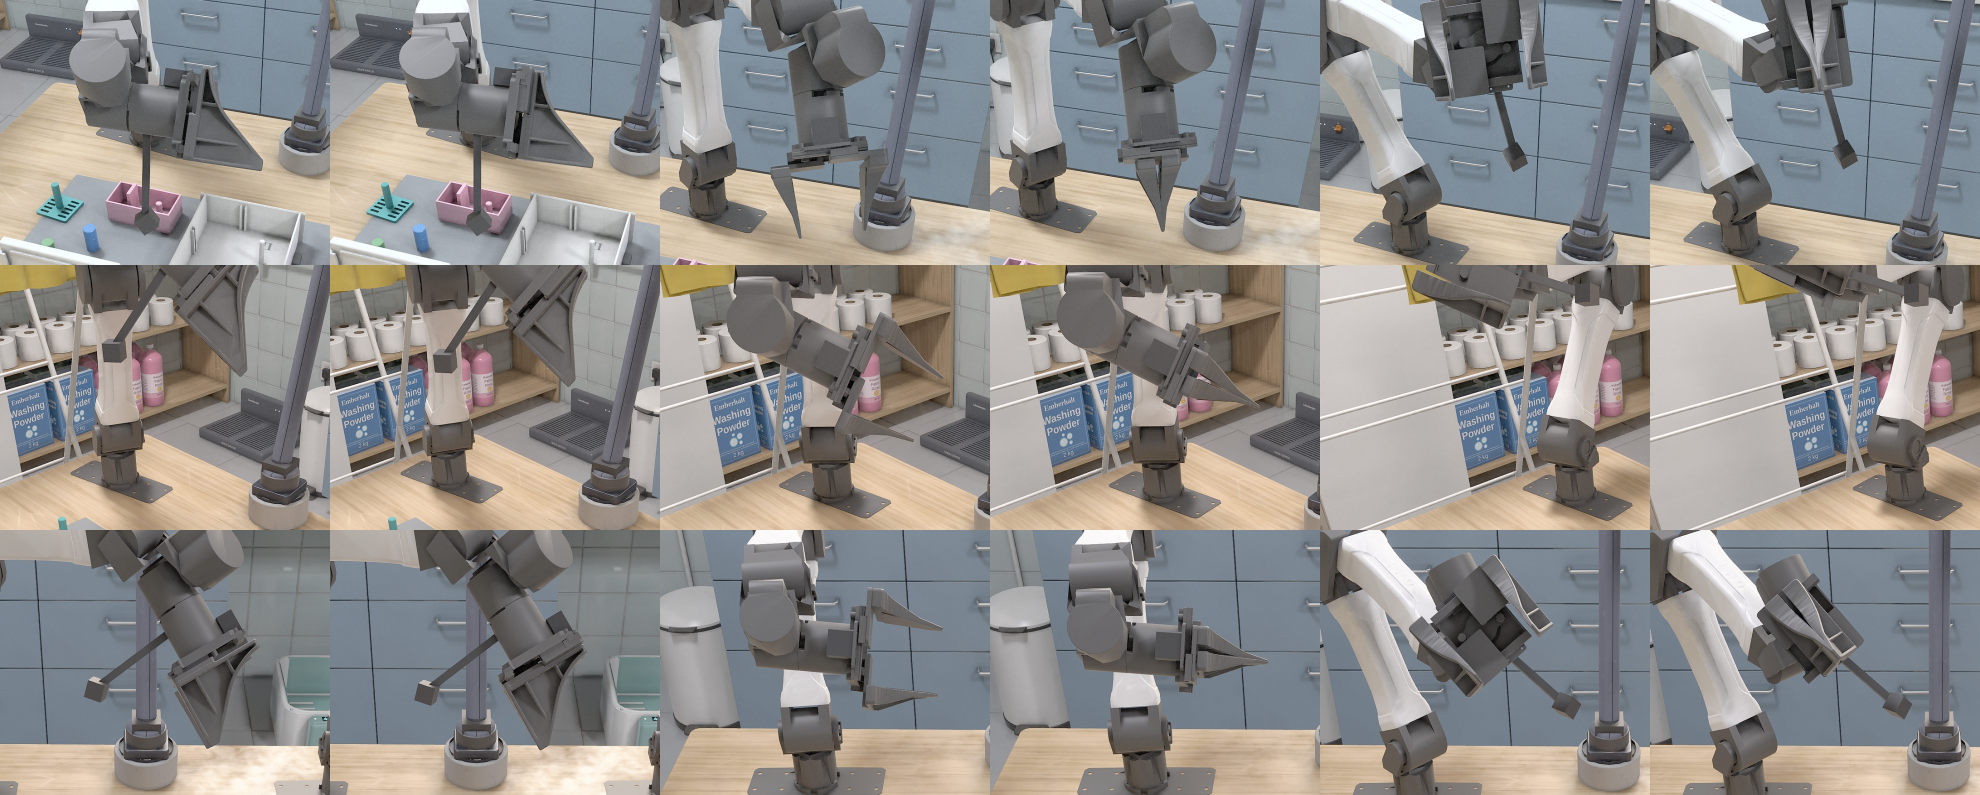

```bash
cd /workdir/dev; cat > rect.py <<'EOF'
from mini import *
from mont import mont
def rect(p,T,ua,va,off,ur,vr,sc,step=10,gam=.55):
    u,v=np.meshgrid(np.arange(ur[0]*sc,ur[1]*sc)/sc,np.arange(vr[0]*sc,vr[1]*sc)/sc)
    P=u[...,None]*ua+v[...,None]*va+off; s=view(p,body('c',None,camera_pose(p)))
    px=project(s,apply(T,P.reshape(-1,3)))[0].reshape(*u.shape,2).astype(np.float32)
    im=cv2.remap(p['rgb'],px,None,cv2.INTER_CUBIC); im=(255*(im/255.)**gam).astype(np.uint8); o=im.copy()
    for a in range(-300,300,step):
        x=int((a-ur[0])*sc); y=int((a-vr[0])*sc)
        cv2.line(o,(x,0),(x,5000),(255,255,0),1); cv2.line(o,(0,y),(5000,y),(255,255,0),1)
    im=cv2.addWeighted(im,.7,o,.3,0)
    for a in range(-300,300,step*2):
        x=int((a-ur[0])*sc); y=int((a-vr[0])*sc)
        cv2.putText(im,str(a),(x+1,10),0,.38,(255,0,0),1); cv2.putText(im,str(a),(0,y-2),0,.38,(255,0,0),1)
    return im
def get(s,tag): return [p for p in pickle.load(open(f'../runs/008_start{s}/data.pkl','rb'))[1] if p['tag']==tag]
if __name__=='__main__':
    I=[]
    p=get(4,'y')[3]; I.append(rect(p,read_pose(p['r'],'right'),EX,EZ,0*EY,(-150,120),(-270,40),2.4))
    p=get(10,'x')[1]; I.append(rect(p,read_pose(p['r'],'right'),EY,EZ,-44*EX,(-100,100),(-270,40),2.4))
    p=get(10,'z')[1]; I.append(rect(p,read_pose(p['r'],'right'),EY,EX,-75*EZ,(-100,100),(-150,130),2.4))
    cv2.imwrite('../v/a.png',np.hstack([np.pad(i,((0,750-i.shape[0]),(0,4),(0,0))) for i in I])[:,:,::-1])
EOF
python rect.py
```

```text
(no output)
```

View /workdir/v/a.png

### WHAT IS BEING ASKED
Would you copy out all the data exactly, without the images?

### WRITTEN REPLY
```bash
cd /workdir/dev; cat > rect.py <<'EOF'
from mini import *
from mont import mont
def rect(p,T,ua,va,off,ur,vr,sc,step=10,gam=.55):
    u,v=np.meshgrid(np.arange(ur[0]*sc,ur[1]*sc)/sc,np.arange(vr[0]*sc,vr[1]*sc)/sc)
    P=u[...,None]*ua+v[...,None]*va+off; s=view(p,body('c',None,camera_pose(p)))
    px=project(s,apply(T,P.reshape(-1,3)))[0].reshape(*u.shape,2).astype(np.float32)
    im=cv2.remap(p['rgb'],px,None,cv2.INTER_CUBIC); im=(255*(im/255.)**gam).astype(np.uint8); o=im.copy()
    for a in range(-300,300,step):
        x=int((a-ur[0])*sc); y=int((a-vr[0])*sc)
        cv2.line(o,(x,0),(x,5000),(255,255,0),1); cv2.line(o,(0,y),(5000,y),(255,255,0),1)
    im=cv2.addWeighted(im,.7,o,.3,0)
    for a in range(-300,300,step*2):
        x=int((a-ur[0])*sc); y=int((a-vr[0])*sc)
        cv2.putText(im,str(a),(x+1,10),0,.38,(255,0,0),1); cv2.putText(im,str(a),(0,y-2),0,.38,(255,0,0),1)
    return im
def get(s,tag): return [p for p in pickle.load(open(f'../runs/008_start{s}/data.pkl','rb'))[1] if p['tag']==tag]
if __name__=='__main__':
    I=[]
    p=get(4,'y')[3]; I.append(rect(p,read_pose(p['r'],'right'),EX,EZ,0*EY,(-150,120),(-270,40),2.4))
    p=get(10,'x')[1]; I.append(rect(p,read_pose(p['r'],'right'),EY,EZ,-44*EX,(-100,100),(-270,40),2.4))
    p=get(10,'z')[1]; I.append(rect(p,read_pose(p['r'],'right'),EY,EX,-75*EZ,(-100,100),(-150,130),2.4))
    cv2.imwrite('../v/a.png',np.hstack([np.pad(i,((0,750-i.shape[0]),(0,4),(0,0))) for i in I])[:,:,::-1])
EOF
python rect.py
```

```text
(no output)
```

View /workdir/v/a.png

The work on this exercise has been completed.